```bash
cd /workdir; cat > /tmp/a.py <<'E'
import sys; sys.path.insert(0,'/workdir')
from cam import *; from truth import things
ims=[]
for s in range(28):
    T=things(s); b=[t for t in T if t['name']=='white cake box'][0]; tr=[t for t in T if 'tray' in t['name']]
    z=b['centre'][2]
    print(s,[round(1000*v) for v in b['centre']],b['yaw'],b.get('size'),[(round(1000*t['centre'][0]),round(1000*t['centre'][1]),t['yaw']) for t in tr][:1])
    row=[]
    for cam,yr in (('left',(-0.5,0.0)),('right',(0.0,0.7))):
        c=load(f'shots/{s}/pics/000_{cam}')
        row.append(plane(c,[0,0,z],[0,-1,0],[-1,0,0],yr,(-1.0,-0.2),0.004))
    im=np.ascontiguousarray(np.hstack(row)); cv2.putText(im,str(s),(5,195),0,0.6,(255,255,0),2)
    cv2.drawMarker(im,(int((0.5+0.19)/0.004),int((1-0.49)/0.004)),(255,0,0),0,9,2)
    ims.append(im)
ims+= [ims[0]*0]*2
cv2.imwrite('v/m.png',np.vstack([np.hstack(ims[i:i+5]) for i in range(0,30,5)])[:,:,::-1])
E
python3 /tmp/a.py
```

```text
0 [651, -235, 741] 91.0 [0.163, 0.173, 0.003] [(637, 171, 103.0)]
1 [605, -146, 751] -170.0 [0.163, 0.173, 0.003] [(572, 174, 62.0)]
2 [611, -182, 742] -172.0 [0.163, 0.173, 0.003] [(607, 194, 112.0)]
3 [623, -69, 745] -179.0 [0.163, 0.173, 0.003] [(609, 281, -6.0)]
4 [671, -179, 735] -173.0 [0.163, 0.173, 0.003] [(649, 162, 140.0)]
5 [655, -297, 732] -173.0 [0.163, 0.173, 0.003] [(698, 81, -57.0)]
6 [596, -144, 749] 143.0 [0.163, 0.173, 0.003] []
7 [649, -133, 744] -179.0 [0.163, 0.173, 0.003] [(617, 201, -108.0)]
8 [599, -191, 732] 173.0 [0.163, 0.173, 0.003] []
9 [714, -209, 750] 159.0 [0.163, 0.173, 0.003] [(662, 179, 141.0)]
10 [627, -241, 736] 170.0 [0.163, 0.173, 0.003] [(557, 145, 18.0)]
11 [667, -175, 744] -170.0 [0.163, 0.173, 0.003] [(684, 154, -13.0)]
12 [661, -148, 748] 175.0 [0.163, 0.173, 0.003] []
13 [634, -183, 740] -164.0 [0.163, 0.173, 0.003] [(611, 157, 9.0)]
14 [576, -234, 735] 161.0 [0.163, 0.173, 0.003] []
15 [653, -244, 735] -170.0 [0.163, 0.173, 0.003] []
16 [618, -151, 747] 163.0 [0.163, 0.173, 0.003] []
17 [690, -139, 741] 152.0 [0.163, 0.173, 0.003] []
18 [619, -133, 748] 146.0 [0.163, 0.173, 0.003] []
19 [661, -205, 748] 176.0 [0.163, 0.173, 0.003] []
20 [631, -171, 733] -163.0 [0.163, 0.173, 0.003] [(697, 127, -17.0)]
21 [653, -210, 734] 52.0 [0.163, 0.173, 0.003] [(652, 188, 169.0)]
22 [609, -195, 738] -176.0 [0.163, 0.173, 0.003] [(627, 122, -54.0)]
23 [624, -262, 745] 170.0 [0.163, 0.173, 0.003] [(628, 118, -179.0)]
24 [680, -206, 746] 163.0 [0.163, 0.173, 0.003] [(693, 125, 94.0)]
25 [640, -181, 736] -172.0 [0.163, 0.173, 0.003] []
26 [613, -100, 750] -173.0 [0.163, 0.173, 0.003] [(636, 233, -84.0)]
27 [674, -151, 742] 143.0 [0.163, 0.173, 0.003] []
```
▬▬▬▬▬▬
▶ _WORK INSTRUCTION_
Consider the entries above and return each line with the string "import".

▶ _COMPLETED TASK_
import sys; sys.path.insert(0,'/workdir')
from cam import *; from truth import things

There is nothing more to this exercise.